BRUXELLES

Uber: les taximen satisfaits de l’avis du tribunal

Uber: les taximen satisfaits de l’avis du tribunal

Photo d’illustration Photo News

Les taximen qui ont intenté une action en justice contre la plateforme de réservation de voitures avec chauffeur Uber se réjouissent de l’interprétation donnée par le rôle néerlandophone du tribunal de commerce de Bruxelles.

Ils attendent désormais un jugement dans les prochains jours, cette fois du rôle francophone du tribunal de commerce, a-t-on appris auprès de l’un des plaignants.

La Libre Belgique et la Dernière Heure se sont fait écho jeudi d’une «clarification» apportée par le tribunal de commerce de Bruxelles (aile néerlandophone) au sujet d’un jugement de 2015 ayant conduit à l’interdiction du service Uberpop. La juge du tribunal y estime selon les deux quotidiens que seuls les chauffeurs possédant une licence bruxelloise de taxi, et donc un luminaire au-dessus de leur véhicule, peuvent effectuer des courses de taxis dans la capitale.

Selon Sam Bouchal, membre de la Febet (Fédération belge des taxis) et qui figure parmi des plaignants dans une autre affaire visant Uber, l’interprétation du rôle néerlandophone du tribunal de commerce va dans le bon sens. Car, d’après lui, la juge a considéré que les plaintes des taximen étaient fondées et qu’ils étaient en droit de réclamer des astreintes à Uber.

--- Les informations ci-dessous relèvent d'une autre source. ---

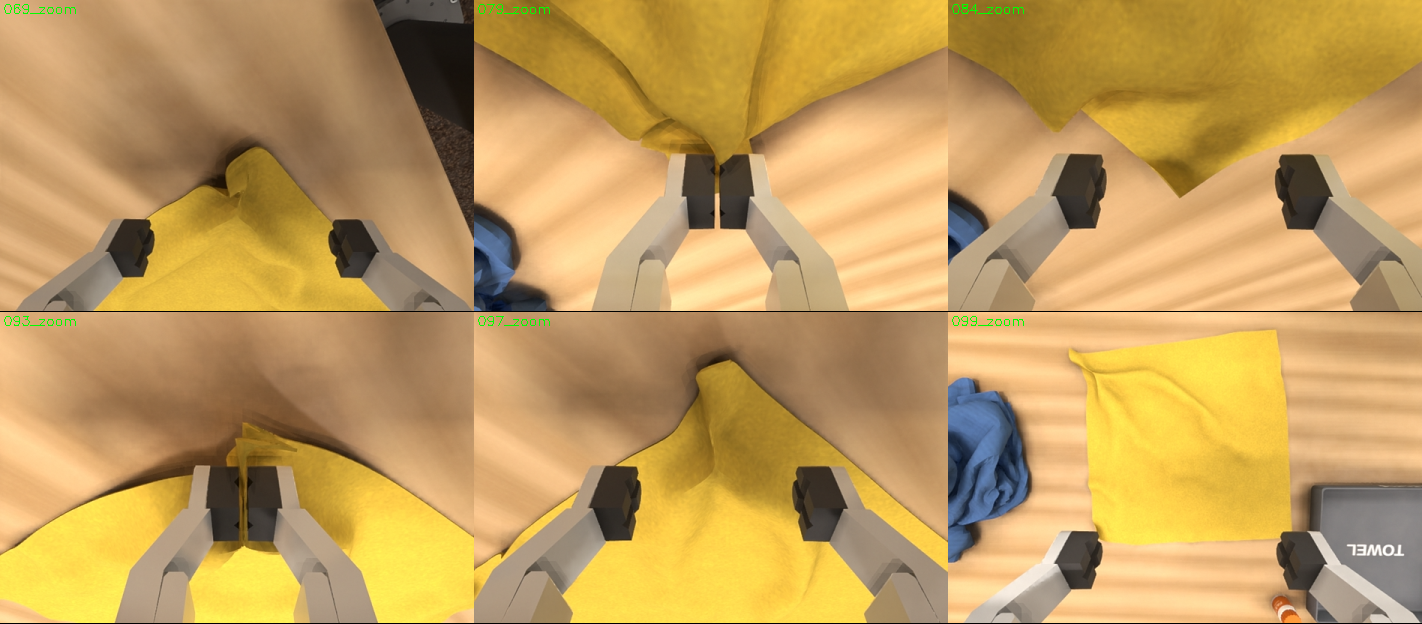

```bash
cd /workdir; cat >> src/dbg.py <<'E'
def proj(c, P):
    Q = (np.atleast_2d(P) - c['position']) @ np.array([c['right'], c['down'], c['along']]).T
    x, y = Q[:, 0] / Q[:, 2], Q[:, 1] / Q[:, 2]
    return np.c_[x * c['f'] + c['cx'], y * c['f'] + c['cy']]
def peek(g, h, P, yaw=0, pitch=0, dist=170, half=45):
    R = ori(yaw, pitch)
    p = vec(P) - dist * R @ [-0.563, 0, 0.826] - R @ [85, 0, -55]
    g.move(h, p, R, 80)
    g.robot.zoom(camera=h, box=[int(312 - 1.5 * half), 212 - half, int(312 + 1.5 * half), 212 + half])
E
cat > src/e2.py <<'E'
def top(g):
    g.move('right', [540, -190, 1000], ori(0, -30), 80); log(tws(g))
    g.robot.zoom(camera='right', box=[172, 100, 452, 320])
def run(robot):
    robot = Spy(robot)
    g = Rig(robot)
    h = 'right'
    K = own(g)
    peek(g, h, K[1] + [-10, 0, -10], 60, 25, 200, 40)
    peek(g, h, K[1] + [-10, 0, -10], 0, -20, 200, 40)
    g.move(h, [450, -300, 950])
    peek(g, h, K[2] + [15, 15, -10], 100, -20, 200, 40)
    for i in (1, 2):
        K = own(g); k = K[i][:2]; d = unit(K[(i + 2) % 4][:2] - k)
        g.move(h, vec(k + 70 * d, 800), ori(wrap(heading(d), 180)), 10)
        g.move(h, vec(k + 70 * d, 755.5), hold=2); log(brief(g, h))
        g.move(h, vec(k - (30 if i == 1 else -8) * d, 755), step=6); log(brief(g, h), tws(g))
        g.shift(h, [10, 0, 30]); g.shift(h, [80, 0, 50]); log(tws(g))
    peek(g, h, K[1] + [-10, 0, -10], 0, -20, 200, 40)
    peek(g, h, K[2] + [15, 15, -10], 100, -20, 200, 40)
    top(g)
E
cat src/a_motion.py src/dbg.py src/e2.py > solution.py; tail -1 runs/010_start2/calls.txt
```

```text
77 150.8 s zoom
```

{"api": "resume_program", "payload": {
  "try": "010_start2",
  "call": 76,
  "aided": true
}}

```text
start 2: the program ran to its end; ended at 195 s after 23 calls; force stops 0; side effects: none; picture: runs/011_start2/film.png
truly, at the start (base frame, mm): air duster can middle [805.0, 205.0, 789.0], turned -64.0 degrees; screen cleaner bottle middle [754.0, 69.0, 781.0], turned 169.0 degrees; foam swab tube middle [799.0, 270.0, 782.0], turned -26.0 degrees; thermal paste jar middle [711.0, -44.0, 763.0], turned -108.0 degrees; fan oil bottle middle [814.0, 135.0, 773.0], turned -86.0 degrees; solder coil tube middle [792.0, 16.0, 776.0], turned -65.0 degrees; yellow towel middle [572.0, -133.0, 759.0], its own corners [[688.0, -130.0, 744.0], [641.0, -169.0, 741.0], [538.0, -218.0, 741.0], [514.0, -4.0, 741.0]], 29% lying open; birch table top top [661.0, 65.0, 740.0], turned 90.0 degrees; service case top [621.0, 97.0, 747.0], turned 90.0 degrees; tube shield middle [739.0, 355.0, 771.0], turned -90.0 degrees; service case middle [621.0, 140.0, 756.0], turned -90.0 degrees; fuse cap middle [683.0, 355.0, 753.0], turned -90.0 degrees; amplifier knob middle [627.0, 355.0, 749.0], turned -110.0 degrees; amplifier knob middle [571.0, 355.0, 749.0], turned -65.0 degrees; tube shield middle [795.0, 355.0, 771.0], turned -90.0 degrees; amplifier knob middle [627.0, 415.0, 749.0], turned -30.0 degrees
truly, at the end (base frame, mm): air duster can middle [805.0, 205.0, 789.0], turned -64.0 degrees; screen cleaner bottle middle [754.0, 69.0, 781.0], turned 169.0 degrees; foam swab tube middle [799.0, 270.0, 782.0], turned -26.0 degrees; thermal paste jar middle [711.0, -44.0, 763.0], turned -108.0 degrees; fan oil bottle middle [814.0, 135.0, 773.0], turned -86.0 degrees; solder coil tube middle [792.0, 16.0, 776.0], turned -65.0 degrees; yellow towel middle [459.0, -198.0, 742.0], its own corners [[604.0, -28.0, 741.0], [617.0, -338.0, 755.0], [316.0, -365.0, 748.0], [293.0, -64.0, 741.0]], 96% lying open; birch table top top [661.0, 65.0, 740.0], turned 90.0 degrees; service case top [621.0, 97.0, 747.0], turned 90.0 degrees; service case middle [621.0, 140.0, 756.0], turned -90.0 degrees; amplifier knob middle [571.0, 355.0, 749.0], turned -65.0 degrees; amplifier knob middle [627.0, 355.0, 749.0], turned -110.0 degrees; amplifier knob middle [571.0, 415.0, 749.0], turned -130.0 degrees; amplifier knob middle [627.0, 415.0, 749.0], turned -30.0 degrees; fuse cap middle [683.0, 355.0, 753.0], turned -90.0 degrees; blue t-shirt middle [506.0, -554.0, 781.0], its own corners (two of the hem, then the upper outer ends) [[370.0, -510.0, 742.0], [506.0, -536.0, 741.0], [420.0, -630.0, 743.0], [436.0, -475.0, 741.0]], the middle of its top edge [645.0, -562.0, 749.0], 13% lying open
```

Même si Uber a suspendu en 2015 son service UberPop, qui mettait en relation des particuliers avec des chauffeurs non professionnels, pour mettre en place le service UberX, qui fonctionne avec des chauffeurs professionnels, la société américaine reste dans l’illégalité à Bruxelles, estime Sam Bouchal. «Les chauffeurs Uber ont des licences, sauf que ce sont des licences pour services de limousine et non pour services taxis». «Quiconque a une once de bonne foi sait qu’Uber propose un service de taxi. Le juge dit qu’UberX reçoit des missions de taxis et qu’à ce titre, il ne peut les transmettre qu’à des voitures titulaires d’une licence taxi», ajoute Sam Bouchal.

Par contre, le membre de la Febet estime que le montant de l’astreinte que risque Uber, à savoir 10.000 euros par infraction constatée, n’est pas de nature à dissuader la société américaine. «Ce qui nous intéresse, c’est l’autre décision que doit rendre dans les prochaines semaines le rôle francophone du tribunal de commerce. Nous avons introduit une action en cessation et demandé des astreintes beaucoup plus lourdes: un million d’euros par infraction constatée», poursuit Sam Bouchal.

Du côté de l’ASBL ABCL, qui représente des chauffeurs de taxis limousines, le son de cloche est tout autre. L’ASBL souligne que le tribunal de commerce, rôle néerlandophone, «a donné un avis qui n’est pas du tout un jugement» et qu’il est dès lors erroné de dire qu’UberX est illégal à Bruxelles.